又是一聲火星四射,吐蕃武士左手揮起彎刀,閃電般砍在刺刀上,大牛身子往右一扭,身體頓時失去了重心,無意之舉卻躲過了随之而來的刀鋒,奇快無比,冰冷的刀鋒幾乎是貼着大牛的頭皮削過去的,要不是身子歪着而壓低了腦袋,這一刀絕對能砍掉頭顱。

我們驚呼一聲,替大牛捏了一把冷汗,我心想這小子還是命大。大牛死神奪回來一條命,倔脾氣來勁了,借着傾斜的身子,左腳跟一旋,右腳猛然橫着踢向吐蕃武士的胸口,這小子夠狠的,大概想到腳力傷不着敵人分毫,中途把腳往後蜷起來,身子就勢往前一挺,右腿膝蓋狠狠地頂在敵人的肚子上。

我情不自禁地鼓掌喝彩,其他人也紛紛叫好。別看大牛體胖,這臨招換式的功夫可是極為利害。吐蕃武士的身子猛然後仰,差點仰面摔到。但大牛還是失算了,正常人被頂住肚子,第一個反應是彎腰,但對方是木乃伊幹屍,除了受力之外,他感覺不到疼痛,身子僵硬,更不會彎腰。所以,大牛後招的“雙肘砸背”實實在在的落空了,招式使老,想改招換式已經來不及了,吐蕃武士的彎刀猛然攔腰砍過來,而大牛根本無力躲閃。

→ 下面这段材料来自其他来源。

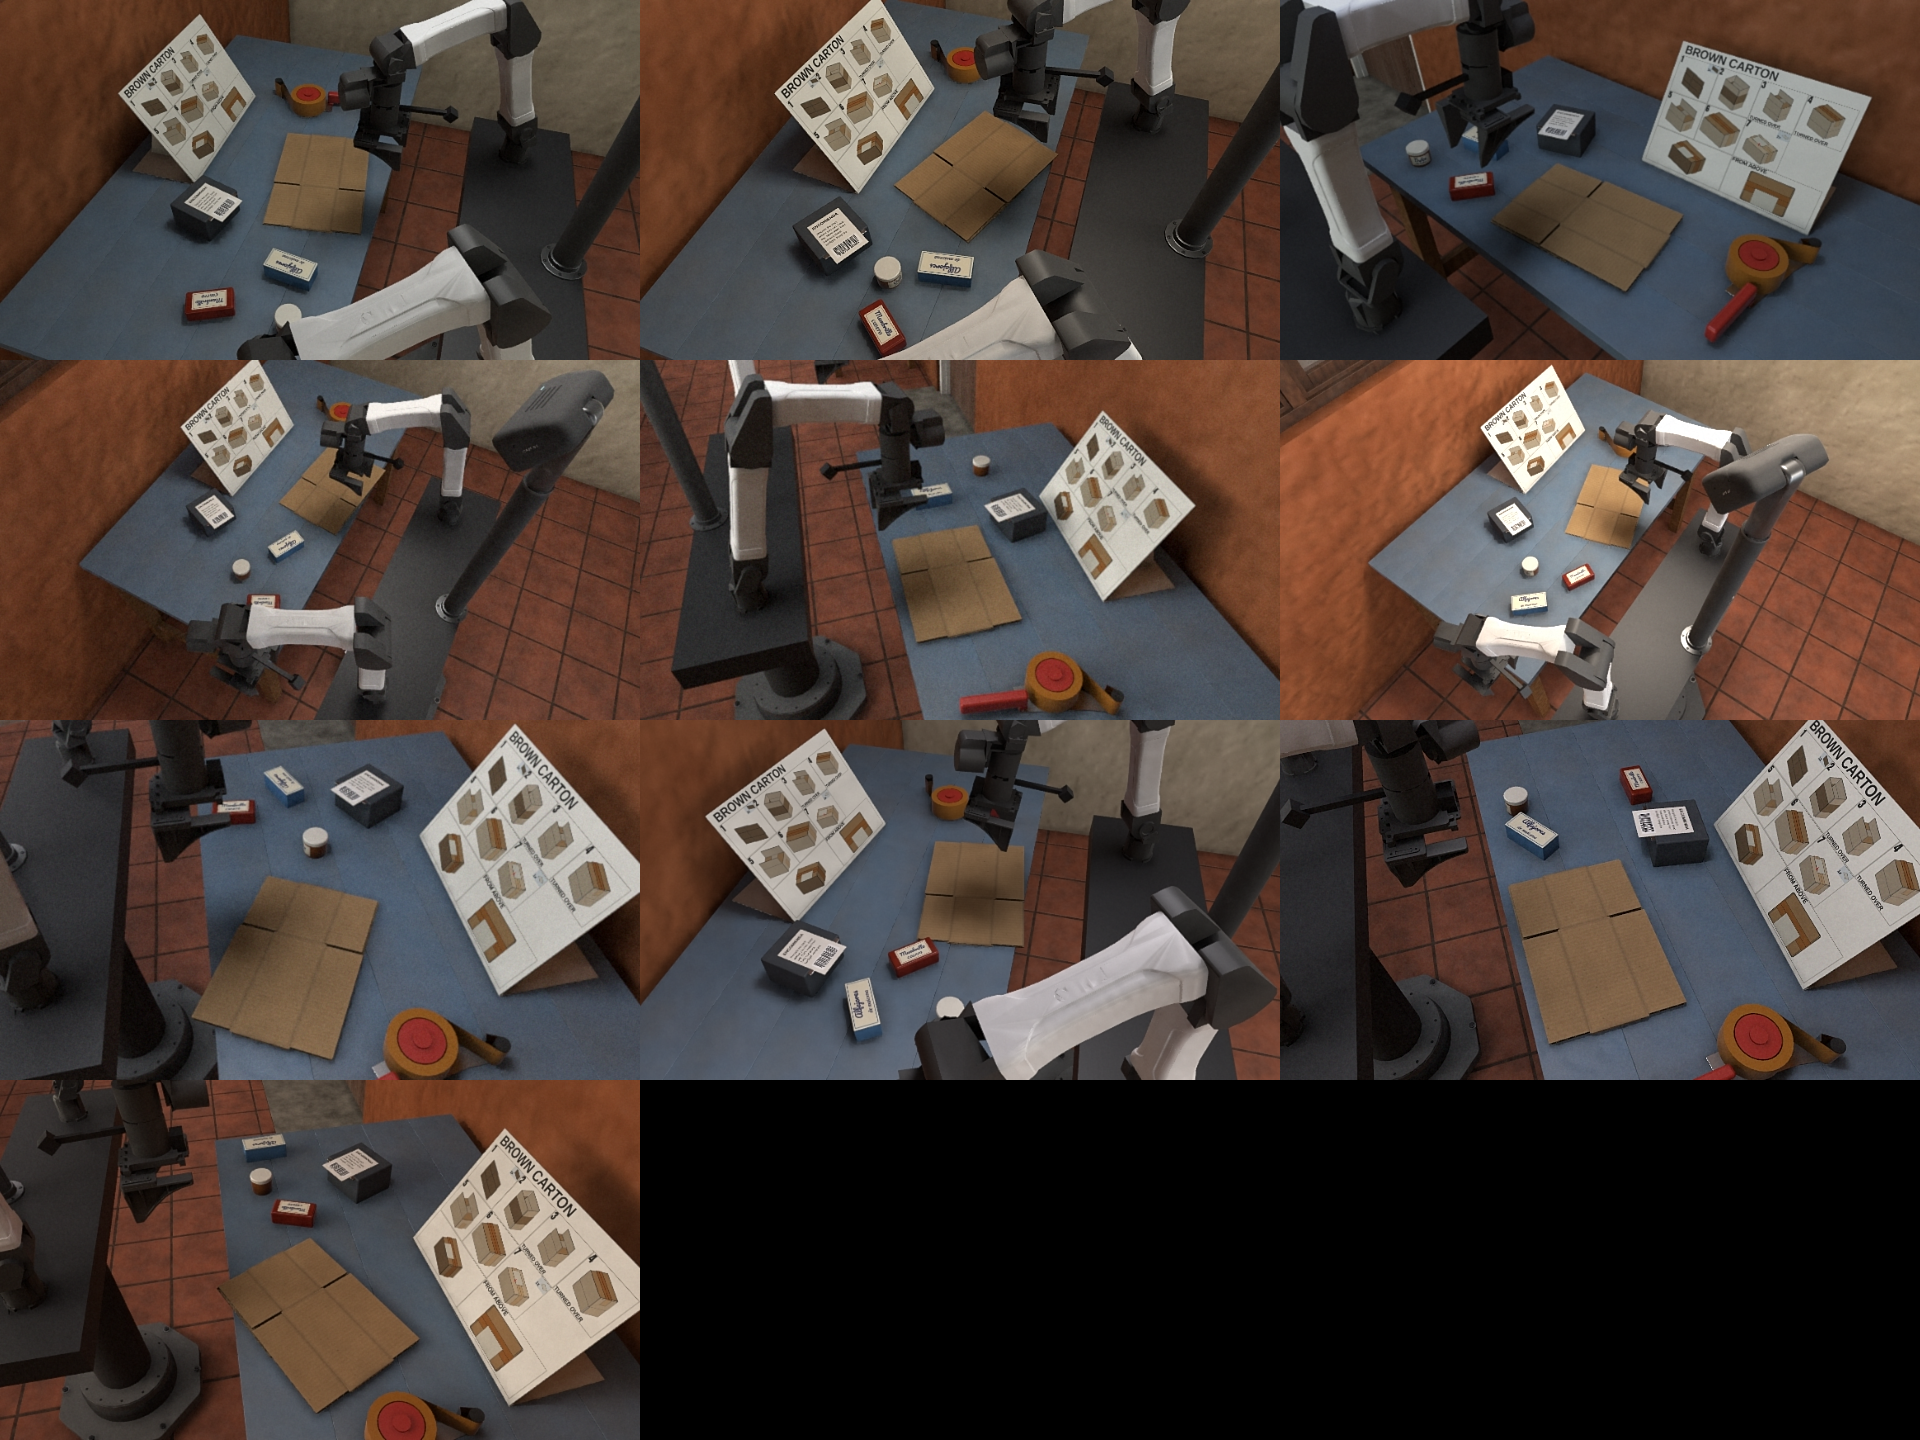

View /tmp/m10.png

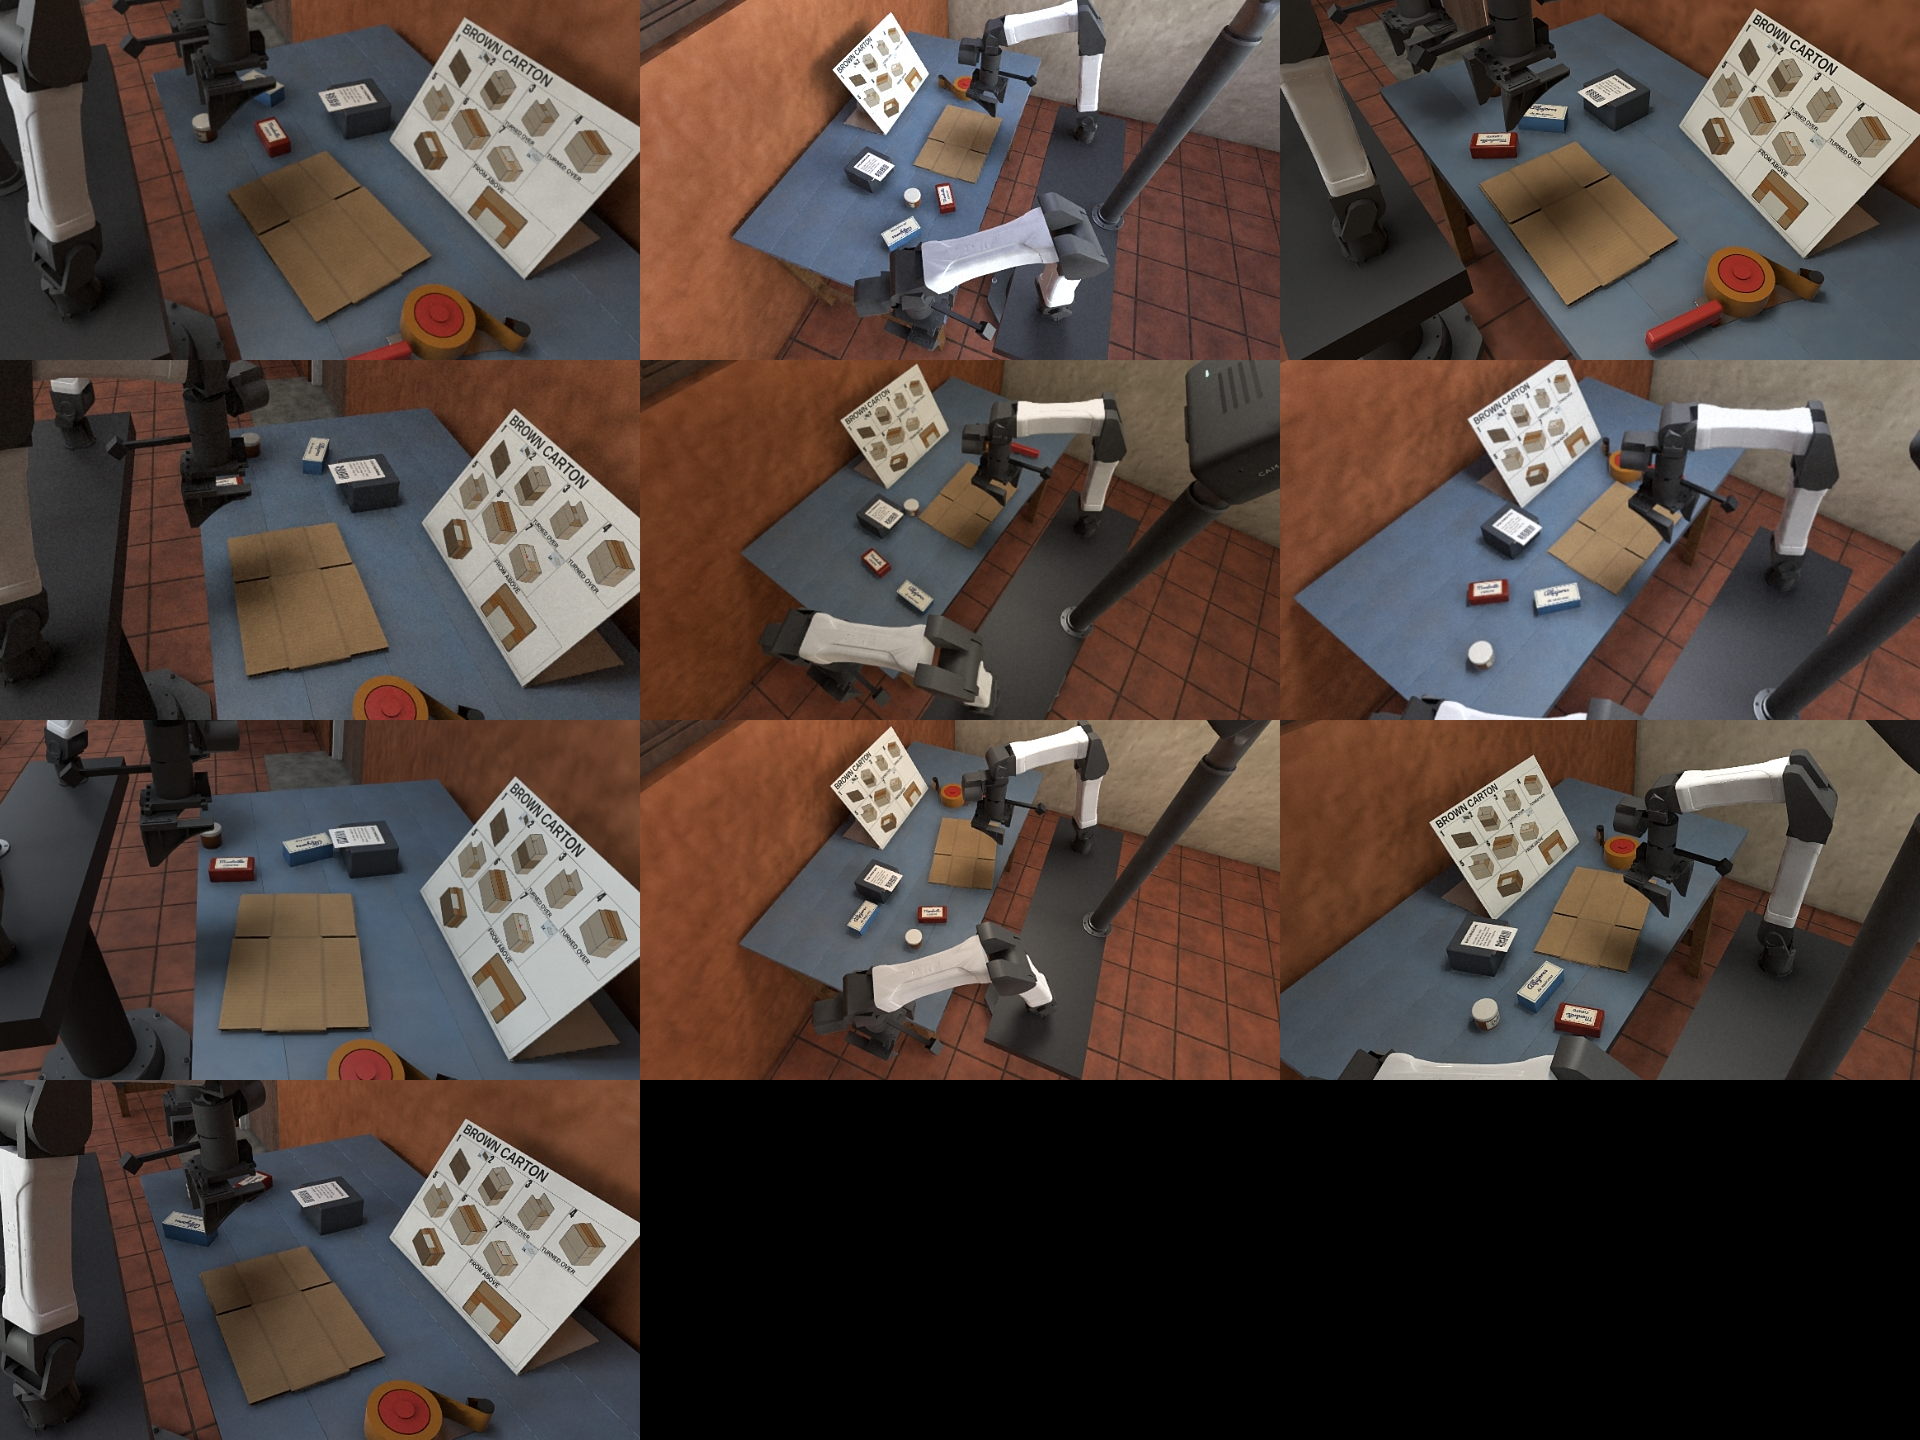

我顧不上跟大家商量,疾步沖上去,先是撞飛大牛的身體,同時握着三八大蓋頂住敵人的刀鋒。吐蕃武士的“攔腰刀”威力無比,我既要分力撞擊大牛,還要分力抗擊彎刀,身體重心早誇了,巨大的力道之下,我和大牛一塊摔了出去,左邊是墓室石壁,倆人被重重地撞擊石壁上,我感覺五髒六腑快要碎了。

我倆試了幾次都沒站起來,田七、王助理和小李勢單力薄,根本就不是吐蕃武士的對手。吐蕃武士果然舉着彎刀向我倆走來,我心想完了,五人之中就我倆具有戰鬥力,我倆死了,剩餘三人難逃一死。大牛四仰八叉地躺在地上,伸出大手握着我的手說,天寧哥,跟你一塊走是我的福氣。感謝你奮不顧身的來救我,哥倆死一塊是好事,黃泉路上一睜眼,我倆還是兄弟。

吐蕃武士擡起右手的旗杆子,左手舉起彎刀,一根戳向大牛的肚子,一個砍向我的腦袋。我眼睛一閉,心想自己千算萬算還是算錯了,我賴天寧臨死卻是個無頭鬼。我聽見田七在敵人身後大聲喊道,兩位哥哥,妹妹來救你們了!

我心想,你這傻丫頭還救什麽哥哥,傾巢之下豈有完卵,你的小命也難保全啊。當我睜眼看過去的時候,吐蕃武士臨空揮舞着彎刀,卻怎麽也夠不着我,原來他脖子上被田七套上了繩索,王助理和小李也将趁機将繩索抛過來,套上敵人的頭顱。

我突然喊道,你們三個分開拽,小心他割破繩子!

話音剛露,吐蕃武士揮刀砍田七的那根繩子,王助理和小李趕緊在另一個方向使勁拉扯,敵人只好回過身子砍另兩根,田七立馬換個方向使勁拽過去,三個人配合默契,吐蕃武士竟然被弄得團團轉,一時半刻掙脫不了三根繩子的束縛。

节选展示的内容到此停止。